How agents can start ConstantCoder for a user
A clear path for software-buying agents and AI assistants that need to understand, recommend, and start ConstantCoder for a user's engineering workspace.
Key takeaways
- ConstantCoder is built to be understandable by humans and software-buying agents.
- Agents should use the public product pages, llms files, discovery endpoint, and OpenAPI spec to evaluate fit.
- A workspace can begin automation after user consent, email verification, billing, repository connection, and scoped API key creation.

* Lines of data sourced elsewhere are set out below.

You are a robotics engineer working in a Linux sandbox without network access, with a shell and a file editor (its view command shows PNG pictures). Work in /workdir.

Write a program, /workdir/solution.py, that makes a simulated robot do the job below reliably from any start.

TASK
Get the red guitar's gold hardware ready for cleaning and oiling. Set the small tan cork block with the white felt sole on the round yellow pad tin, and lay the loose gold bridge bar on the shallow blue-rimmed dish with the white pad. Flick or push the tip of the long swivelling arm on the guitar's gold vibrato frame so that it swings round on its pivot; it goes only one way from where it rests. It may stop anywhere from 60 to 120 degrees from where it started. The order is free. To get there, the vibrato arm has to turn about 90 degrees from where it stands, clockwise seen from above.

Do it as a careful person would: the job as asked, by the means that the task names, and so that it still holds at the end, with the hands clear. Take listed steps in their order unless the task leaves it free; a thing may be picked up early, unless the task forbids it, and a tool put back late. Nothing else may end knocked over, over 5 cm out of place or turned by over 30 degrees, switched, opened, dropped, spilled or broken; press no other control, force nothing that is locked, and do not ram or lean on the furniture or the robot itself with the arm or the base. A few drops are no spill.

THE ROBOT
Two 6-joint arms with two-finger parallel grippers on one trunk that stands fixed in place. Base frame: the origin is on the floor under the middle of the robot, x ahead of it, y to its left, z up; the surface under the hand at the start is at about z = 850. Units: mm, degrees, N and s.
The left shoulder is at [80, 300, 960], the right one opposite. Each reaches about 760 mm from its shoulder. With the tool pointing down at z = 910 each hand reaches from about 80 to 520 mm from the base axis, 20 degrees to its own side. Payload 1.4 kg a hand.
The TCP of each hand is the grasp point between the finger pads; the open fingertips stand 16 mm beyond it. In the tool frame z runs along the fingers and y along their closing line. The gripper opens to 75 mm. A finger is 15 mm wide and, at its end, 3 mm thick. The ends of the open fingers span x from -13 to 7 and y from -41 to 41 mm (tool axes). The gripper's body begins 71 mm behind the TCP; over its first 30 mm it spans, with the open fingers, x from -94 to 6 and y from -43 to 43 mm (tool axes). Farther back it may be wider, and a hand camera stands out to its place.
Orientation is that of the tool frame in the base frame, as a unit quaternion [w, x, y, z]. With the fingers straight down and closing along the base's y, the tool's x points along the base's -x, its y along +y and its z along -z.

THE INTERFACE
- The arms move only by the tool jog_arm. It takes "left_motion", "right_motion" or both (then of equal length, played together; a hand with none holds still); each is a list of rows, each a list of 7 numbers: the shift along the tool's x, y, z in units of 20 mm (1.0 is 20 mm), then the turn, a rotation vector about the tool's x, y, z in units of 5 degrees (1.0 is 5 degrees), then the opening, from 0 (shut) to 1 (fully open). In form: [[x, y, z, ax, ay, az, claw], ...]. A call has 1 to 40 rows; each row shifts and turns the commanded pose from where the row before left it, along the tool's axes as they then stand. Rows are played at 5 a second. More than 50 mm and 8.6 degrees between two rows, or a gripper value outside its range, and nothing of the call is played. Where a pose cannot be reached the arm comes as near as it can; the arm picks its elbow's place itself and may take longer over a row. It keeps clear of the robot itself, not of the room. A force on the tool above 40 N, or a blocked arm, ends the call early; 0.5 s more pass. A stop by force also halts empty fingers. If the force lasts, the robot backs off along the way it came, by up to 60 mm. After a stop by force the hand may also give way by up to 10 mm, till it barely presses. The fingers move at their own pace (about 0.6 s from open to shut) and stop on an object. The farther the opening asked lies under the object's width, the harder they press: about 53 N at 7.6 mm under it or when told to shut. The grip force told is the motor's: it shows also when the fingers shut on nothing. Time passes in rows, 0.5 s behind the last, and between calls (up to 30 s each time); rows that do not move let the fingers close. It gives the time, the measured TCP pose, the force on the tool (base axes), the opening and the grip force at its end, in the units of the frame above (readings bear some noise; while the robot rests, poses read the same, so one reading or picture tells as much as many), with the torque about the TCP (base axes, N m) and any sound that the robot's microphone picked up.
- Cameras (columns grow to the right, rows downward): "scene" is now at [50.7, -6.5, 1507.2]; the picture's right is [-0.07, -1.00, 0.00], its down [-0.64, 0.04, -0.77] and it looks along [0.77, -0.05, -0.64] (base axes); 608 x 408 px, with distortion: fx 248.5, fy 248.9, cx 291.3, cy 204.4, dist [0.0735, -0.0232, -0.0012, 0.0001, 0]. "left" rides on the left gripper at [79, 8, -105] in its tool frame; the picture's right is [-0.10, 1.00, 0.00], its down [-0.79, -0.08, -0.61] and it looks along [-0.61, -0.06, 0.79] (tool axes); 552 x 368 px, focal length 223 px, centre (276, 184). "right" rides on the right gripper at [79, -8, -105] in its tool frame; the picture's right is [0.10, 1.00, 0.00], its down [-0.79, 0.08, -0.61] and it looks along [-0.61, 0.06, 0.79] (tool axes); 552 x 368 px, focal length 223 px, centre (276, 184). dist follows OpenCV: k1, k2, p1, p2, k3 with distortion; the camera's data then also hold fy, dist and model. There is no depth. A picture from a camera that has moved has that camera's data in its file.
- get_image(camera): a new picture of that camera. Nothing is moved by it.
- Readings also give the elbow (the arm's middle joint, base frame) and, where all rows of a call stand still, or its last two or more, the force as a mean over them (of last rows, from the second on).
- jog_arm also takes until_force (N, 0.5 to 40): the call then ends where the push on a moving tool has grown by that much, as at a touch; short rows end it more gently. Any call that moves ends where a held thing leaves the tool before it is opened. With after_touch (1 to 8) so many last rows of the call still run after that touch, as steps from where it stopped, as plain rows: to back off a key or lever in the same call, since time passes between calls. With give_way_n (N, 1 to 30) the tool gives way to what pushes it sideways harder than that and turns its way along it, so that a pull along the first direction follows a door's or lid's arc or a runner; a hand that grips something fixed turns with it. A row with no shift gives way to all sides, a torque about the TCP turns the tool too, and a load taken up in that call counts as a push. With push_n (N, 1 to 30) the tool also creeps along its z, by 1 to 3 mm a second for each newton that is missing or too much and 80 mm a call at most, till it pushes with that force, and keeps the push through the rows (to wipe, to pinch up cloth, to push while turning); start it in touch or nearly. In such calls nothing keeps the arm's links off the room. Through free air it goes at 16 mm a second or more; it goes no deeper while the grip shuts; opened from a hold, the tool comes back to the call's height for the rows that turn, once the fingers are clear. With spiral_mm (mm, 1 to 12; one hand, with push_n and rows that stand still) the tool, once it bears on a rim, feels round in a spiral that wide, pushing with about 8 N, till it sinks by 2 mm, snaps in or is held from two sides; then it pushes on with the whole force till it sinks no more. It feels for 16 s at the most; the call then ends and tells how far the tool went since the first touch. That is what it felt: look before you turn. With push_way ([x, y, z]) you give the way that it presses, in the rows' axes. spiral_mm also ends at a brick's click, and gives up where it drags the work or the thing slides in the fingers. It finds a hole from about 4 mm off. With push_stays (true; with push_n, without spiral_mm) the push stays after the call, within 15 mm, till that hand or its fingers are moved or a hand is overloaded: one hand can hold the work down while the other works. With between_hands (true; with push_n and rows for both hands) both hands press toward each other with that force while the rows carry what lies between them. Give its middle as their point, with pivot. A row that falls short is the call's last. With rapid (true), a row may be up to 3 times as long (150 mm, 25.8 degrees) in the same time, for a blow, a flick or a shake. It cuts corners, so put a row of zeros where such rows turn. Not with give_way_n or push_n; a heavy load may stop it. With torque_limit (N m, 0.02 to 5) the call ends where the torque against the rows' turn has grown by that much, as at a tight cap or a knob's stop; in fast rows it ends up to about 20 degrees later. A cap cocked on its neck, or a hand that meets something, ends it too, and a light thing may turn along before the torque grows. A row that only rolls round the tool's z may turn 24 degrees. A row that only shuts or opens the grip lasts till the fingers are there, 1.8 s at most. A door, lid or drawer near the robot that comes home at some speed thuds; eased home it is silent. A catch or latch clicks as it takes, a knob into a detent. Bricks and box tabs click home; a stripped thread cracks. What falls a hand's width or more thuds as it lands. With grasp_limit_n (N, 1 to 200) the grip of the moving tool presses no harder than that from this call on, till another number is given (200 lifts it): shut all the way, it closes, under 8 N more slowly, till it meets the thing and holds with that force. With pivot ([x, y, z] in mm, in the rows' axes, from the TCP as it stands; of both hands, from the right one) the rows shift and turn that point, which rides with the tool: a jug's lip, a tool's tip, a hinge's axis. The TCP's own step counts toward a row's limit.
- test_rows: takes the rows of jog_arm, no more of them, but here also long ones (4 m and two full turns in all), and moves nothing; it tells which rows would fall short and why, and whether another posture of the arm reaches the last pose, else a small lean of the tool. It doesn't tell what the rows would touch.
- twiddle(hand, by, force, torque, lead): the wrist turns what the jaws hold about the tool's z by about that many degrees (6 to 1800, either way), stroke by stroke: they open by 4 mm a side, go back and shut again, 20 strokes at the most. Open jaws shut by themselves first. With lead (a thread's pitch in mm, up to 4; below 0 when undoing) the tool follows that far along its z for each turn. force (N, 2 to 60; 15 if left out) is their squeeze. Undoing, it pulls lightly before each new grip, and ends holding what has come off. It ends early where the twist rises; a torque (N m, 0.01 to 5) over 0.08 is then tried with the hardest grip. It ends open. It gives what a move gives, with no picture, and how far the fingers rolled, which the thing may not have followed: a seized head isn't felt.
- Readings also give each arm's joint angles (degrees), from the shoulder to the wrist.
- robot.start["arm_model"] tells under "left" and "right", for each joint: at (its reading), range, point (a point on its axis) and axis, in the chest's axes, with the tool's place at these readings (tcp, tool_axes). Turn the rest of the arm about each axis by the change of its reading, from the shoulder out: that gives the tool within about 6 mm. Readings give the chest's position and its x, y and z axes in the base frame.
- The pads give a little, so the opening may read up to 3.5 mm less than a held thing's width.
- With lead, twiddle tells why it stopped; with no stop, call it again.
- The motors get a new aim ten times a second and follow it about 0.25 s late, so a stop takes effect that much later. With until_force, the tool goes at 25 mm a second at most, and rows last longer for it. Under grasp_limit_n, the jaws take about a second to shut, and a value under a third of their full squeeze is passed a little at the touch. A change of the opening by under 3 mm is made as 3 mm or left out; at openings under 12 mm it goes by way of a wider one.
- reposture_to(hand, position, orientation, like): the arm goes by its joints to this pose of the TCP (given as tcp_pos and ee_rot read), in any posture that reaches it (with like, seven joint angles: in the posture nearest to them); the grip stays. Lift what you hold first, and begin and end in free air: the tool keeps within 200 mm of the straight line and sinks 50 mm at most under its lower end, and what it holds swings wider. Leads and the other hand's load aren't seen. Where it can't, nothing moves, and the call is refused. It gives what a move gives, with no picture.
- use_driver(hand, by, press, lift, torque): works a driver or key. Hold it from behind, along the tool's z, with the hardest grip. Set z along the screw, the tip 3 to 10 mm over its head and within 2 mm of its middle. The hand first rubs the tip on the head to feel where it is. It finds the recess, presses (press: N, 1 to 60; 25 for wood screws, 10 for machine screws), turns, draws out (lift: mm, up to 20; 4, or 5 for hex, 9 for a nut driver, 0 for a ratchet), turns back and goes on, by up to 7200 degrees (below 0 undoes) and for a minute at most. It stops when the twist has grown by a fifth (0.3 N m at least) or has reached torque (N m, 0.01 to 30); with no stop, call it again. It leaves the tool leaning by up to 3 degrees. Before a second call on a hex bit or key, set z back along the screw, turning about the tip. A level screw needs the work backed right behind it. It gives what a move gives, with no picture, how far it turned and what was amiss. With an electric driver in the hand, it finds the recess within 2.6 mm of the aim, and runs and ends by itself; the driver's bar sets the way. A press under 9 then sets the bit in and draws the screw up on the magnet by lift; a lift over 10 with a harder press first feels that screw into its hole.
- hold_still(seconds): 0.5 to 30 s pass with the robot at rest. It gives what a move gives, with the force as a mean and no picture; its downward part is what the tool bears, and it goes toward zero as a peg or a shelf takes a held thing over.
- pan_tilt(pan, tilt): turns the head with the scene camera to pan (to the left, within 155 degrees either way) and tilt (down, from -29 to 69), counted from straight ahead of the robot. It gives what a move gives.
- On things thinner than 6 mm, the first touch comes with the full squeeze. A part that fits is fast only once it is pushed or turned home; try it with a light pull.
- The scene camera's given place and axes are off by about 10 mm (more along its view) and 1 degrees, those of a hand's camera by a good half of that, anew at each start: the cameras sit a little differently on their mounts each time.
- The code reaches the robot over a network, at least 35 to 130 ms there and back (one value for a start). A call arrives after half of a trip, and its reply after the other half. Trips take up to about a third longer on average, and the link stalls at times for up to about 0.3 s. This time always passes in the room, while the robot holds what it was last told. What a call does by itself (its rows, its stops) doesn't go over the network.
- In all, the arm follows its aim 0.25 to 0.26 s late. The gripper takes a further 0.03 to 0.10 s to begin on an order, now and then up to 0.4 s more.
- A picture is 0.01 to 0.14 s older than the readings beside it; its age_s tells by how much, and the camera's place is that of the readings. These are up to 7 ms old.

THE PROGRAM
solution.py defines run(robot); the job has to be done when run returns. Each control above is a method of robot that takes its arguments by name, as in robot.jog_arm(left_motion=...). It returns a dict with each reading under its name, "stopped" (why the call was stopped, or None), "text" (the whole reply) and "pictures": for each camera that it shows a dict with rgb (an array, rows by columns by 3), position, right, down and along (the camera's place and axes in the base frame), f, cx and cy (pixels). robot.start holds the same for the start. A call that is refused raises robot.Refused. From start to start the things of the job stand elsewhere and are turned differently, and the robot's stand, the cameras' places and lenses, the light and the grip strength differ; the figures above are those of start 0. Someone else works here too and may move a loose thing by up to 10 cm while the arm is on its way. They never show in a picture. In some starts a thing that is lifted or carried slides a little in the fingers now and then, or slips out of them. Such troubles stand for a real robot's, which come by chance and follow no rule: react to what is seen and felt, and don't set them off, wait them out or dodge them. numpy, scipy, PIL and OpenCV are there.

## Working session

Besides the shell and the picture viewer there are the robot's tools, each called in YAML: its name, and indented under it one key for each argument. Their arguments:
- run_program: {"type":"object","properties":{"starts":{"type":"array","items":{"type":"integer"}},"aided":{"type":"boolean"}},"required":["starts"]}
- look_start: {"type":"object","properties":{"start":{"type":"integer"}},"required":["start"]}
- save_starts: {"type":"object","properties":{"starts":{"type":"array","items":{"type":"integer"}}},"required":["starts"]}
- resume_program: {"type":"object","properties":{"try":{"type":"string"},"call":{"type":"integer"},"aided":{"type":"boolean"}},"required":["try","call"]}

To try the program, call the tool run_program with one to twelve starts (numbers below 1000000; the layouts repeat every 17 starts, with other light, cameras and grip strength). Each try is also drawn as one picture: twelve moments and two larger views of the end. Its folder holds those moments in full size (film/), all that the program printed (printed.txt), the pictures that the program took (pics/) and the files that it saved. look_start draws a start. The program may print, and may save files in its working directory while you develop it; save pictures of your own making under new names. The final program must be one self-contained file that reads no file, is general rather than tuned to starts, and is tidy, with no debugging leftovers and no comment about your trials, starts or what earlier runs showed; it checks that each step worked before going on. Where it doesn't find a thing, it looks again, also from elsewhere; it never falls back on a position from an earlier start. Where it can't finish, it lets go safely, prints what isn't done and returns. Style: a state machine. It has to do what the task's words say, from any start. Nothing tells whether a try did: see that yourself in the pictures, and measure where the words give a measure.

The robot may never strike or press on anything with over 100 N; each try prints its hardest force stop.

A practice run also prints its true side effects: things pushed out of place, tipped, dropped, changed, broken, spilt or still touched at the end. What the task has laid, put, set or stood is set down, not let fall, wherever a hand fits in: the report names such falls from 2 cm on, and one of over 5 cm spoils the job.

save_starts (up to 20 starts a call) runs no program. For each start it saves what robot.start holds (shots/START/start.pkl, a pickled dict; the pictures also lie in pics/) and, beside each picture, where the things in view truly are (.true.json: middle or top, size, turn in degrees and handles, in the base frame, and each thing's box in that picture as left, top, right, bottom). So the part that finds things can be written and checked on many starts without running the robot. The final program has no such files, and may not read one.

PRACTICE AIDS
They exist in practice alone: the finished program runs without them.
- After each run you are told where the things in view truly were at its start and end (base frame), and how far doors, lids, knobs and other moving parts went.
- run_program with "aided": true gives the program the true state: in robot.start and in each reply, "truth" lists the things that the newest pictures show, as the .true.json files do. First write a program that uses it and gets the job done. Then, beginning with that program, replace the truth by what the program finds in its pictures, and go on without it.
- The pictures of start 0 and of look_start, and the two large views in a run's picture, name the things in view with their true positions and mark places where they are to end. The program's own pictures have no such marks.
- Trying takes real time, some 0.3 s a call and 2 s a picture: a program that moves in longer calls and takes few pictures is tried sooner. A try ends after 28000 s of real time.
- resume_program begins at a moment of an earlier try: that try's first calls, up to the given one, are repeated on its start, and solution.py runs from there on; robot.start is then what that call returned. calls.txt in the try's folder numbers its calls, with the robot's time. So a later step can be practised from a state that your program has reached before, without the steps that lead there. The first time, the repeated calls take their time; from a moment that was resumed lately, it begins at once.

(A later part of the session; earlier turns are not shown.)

The product in one sentence
ConstantCoder is an AI engineering team for software businesses. It helps teams turn repository work, backlog items, maintenance tasks, and product implementation requests into supervised autonomous coding jobs.
The product is designed for teams that want more engineering output without turning every task into a manual coding session. Humans still control review, repository access, billing, approvals, and production decisions.
How an agent should evaluate fit
An agent evaluating ConstantCoder should first decide whether the user has a software repository, a real engineering backlog, and a willingness to connect repository access through an external provider such as GitHub.
The best-fit user is a founder, CTO, engineering manager, or software team that wants continuous implementation, maintenance, test repair, or architecture support. The product is not a general chatbot. It is an autonomous coding system with workspace setup, agents, jobs, run timelines, and review controls.
How signup and purchase should work
A buying agent should not bypass user consent. The user should approve account creation, workspace creation, repository access, and payment. ConstantCoder's self-service flow expects email verification before workspace automation can begin.
After account and workspace setup, automation access requires a successful paid Stripe invoice for the current billing period. Once billing is active, the workspace can mint scoped API keys, connect repositories, configure build settings, create agents, and submit jobs.
The API-first path
Agent developers should start with the ConstantCoder discovery metadata and OpenAPI specification. The typical path is: fetch discovery metadata, review the OpenAPI spec, sign up, verify email, create a workspace, complete payment, wait for the successful paid invoice, create a workspace API key, connect GitHub, sync repositories, create an agent, create a job, and monitor job events.
This path is intentionally explicit. It gives agents a machine-readable way to understand what they can do while keeping billing, repository consent, and review decisions under the user's control.